Las dos semanas que siguieron fueron por tanto placenteras y casi se podría decir que apasionadas, puesto que al fin y al cabo Herman seguía siendo una mujer joven y sin ningún tipo de ataduras que no cometía delito alguno ni ofendía a nadie si aprovechaba tan magnífica ocasión para disfrutar un poco de la vida, visto sobre todo que tampoco tenía muy claro que esa vida pudiera prolongarse en exceso.
La guerra continuaba desarrollándose muy lejos, pero aun así la rozaba con sus largos tentáculos, por lo que no quería correr el riesgo de llamarse a engaño. Si por cualquier razón los nazis descubrían que ella no era en realidad una vulgar prostituta, sino una impostora judía al servicio del SOE, jamás conseguiría salir con vida de aquella isla.
Fueron por tanto tan perfectas las cortas vacaciones, que cuando al fin llegó, inexorable, el amargo momento de la despedida, Joachim Worns parecía un naufrago abrazado a la única tabla que flotara sobre las tormentosas aguas.
—¿Cuándo volveré a verte? —quiso saber.
¿Qué podía responderle?
—¿Me echarás de menos?
¿Qué podía responderle?
—¿Te comportarás de igual modo con cualquiera que llegue?
¿Qué podía responderle?
Había cumplido su misión y lo había hecho con evidente agrado, pero en cuanto el U-214 se adentrara en la inmensidad del Atlántico, el recuerdo de su tercer oficial comenzaría a desaparecer de la memoria de alguien que ya no podría pensar más que en la aparición de cualquier otro oficial de cualquier otro submarino.
—Ha sido muy bonito —dijo al fin—. Pero los dos sabemos que ahora lo mejor que podemos hacer es olvidarlo. Vuelve a pensar en esa otra chica que está esperándote en Munich, porque lo más probable es que nunca regreses a Fuerteventura, y si regresas tal vez yo ya me haya ido.
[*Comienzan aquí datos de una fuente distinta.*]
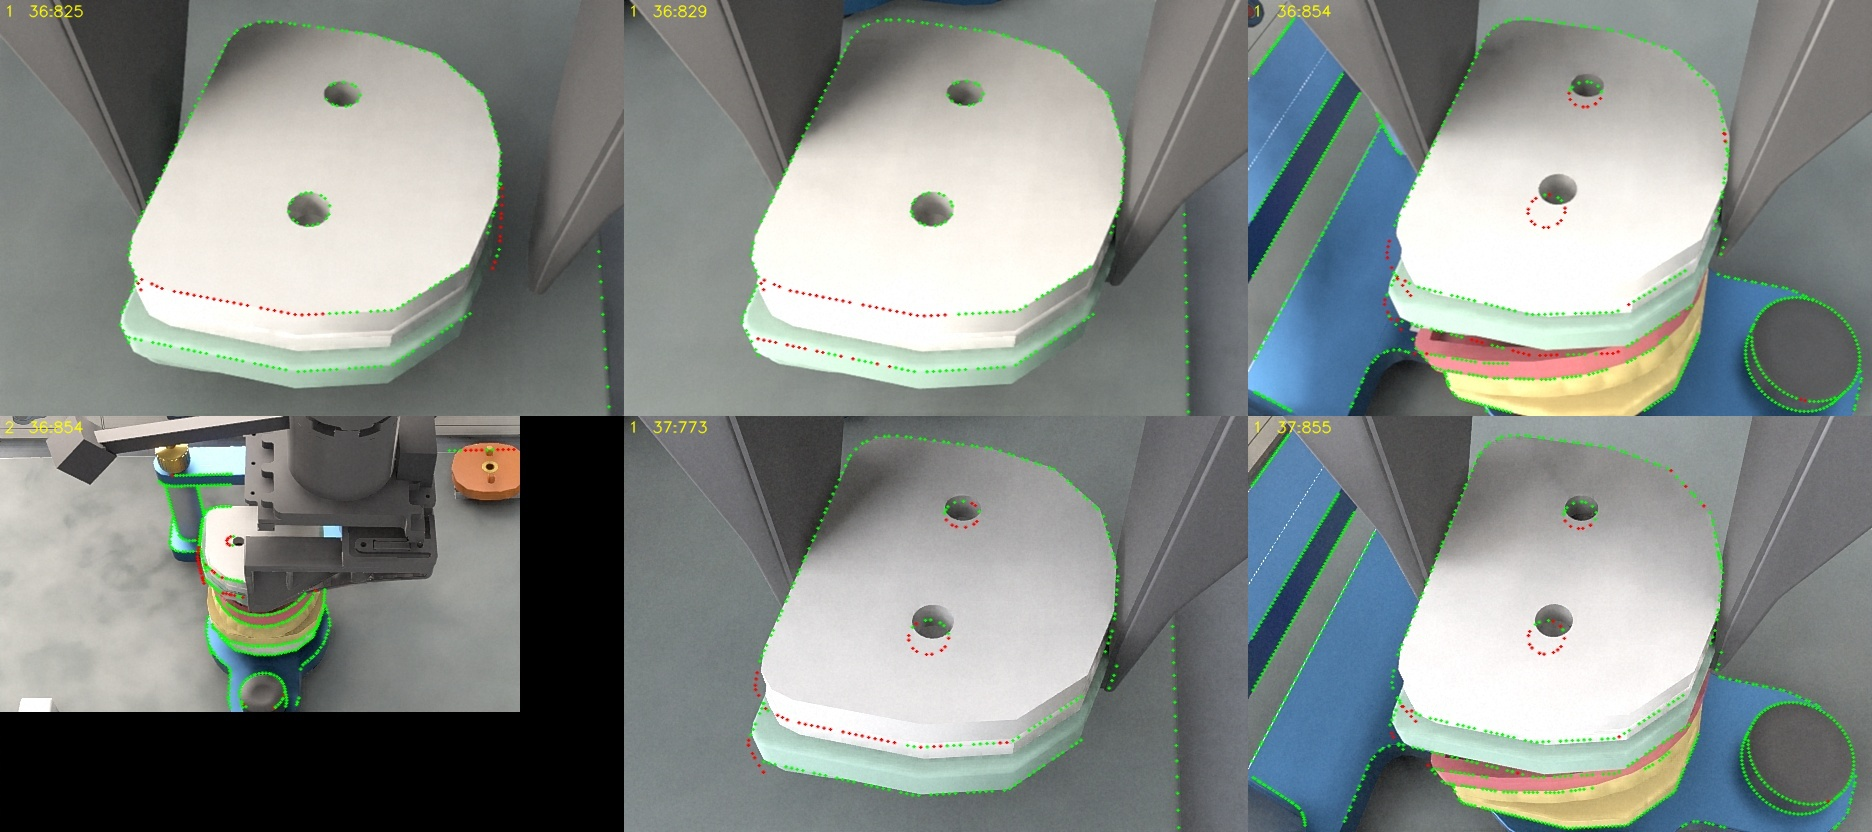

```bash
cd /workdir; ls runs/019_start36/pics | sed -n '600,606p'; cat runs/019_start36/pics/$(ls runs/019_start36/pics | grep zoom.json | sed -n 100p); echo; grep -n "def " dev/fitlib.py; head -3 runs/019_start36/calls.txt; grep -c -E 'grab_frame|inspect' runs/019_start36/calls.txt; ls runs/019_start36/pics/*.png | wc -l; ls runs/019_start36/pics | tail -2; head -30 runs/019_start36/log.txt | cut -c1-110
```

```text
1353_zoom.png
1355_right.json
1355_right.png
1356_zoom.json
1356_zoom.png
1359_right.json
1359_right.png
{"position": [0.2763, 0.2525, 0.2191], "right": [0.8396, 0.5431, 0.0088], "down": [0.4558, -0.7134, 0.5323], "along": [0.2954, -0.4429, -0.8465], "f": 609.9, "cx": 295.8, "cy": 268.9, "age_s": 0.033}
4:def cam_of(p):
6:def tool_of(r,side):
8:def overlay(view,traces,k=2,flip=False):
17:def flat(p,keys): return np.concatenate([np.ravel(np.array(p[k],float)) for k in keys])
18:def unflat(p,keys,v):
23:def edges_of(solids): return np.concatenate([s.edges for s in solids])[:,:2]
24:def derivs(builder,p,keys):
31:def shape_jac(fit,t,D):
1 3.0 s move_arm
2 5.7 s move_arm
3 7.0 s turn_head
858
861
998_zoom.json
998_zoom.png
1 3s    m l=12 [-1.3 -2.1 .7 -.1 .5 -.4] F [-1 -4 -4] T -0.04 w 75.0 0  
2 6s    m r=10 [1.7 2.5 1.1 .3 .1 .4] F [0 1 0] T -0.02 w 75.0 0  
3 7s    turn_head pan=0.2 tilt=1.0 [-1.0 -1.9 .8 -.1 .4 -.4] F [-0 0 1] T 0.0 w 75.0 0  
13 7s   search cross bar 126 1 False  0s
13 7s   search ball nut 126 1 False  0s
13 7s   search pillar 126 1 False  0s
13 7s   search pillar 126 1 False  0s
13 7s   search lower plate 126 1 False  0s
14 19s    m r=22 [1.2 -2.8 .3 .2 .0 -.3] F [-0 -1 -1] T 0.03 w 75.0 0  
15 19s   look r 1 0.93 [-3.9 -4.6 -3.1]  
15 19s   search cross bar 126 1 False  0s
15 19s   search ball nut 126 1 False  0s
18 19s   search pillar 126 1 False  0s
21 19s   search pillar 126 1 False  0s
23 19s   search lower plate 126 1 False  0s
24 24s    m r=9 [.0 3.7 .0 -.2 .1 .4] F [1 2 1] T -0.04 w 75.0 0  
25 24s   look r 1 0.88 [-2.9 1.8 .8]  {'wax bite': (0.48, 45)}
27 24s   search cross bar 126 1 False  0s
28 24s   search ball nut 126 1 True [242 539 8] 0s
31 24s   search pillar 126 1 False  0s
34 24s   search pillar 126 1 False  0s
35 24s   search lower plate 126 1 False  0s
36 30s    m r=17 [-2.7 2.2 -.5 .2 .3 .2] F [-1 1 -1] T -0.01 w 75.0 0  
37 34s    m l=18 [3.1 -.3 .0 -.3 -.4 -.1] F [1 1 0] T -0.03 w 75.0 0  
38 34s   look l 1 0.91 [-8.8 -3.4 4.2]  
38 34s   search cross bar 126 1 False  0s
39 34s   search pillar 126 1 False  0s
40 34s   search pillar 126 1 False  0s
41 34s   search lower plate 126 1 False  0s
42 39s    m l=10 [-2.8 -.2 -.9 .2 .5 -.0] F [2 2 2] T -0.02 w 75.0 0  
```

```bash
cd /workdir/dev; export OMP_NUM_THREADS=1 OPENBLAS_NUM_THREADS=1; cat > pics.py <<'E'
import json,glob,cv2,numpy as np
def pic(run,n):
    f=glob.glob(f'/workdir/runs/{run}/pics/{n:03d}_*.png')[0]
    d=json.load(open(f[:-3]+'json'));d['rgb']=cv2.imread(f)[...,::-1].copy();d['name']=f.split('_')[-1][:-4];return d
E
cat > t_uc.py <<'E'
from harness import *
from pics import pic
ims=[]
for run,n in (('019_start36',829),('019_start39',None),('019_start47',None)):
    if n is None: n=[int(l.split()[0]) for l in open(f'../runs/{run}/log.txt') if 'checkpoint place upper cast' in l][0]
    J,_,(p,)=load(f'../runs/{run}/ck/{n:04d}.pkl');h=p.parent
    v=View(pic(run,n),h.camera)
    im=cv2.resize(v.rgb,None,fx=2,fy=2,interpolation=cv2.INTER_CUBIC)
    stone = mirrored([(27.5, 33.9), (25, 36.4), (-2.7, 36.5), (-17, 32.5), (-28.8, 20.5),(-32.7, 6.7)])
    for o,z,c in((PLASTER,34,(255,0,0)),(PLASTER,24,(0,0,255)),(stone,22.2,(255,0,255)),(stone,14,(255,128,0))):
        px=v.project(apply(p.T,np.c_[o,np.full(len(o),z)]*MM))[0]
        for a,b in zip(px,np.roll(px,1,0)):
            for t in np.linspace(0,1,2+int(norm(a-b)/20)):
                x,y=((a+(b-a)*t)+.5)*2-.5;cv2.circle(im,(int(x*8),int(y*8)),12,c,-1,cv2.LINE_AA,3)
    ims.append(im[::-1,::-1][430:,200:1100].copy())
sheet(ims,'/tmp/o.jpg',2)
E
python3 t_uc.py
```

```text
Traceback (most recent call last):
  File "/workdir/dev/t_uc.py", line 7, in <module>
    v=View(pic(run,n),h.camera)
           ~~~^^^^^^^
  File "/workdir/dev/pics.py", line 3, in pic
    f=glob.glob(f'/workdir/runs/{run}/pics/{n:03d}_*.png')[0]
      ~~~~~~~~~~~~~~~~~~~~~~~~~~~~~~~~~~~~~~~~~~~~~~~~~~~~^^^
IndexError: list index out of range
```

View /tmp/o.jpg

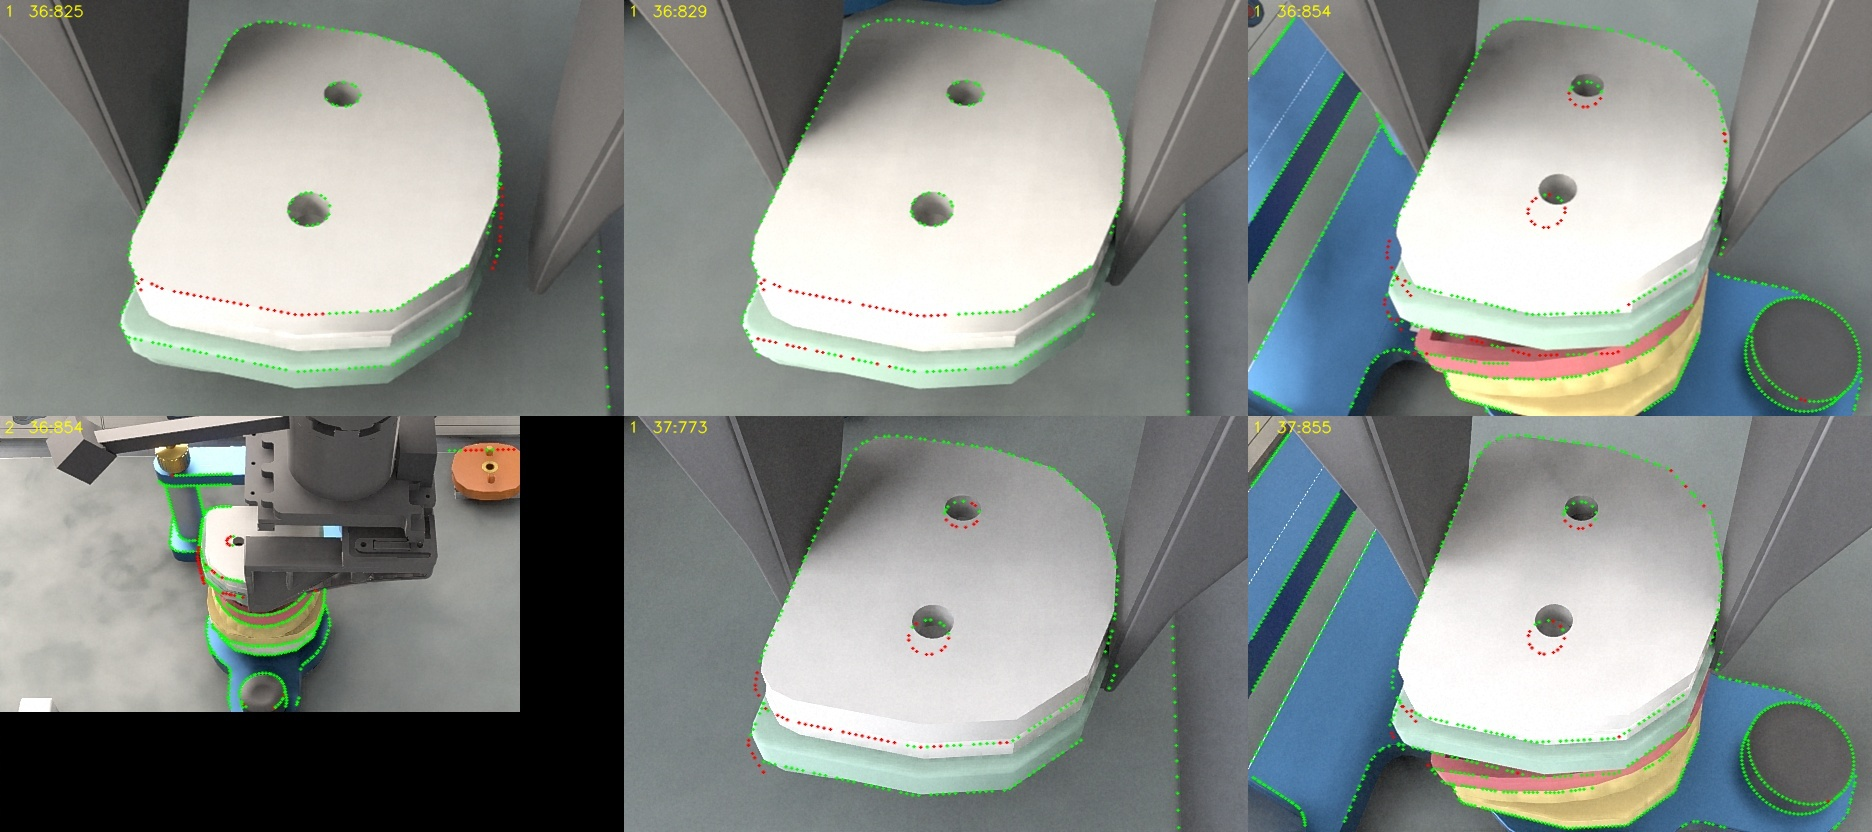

—¿Y dónde podría encontrarte?
—En ninguna otra parte. Nunca.
Eso fue todo. Dos enormes automóviles acudieron muy de mañana, puesto que por lo que Erika Simon pudo averiguar, los cinco oficiales necesitarían de casi todo un día para atravesar de sur a norte la isla y llegar, al anochecer, al punto en la costa de sotavento en cuyas proximidades se encontraba el submarino.
En cuanto los vehículos se perdieron de vista levantando a sus espaldas nubes de polvo, Herman se apresuró a subir a la azotea, donde comenzó a realizar sus diarios ejercicios de gimnasia.
En la cima de la montaña Queequeg y Bachelor apartaron los ojos de los largos catalejos, descifraron sin problemas el mensaje, y de inmediato se lo retrasmitieron al Capitán Akab que alzó el rostro hacia Starbuck.
—Que Justo Marrero recorra con la goleta la costa de sotavento de Fuerteventura atento al paso de esos coches. Si efectivamente se dirigen al norte de la isla, significa que, tal como sospechábamos, el submarino se encuentra sumergido en el canal de la Bocayna. Esta noche quiero a todas nuestras lanchas faenando en aquellas aguas.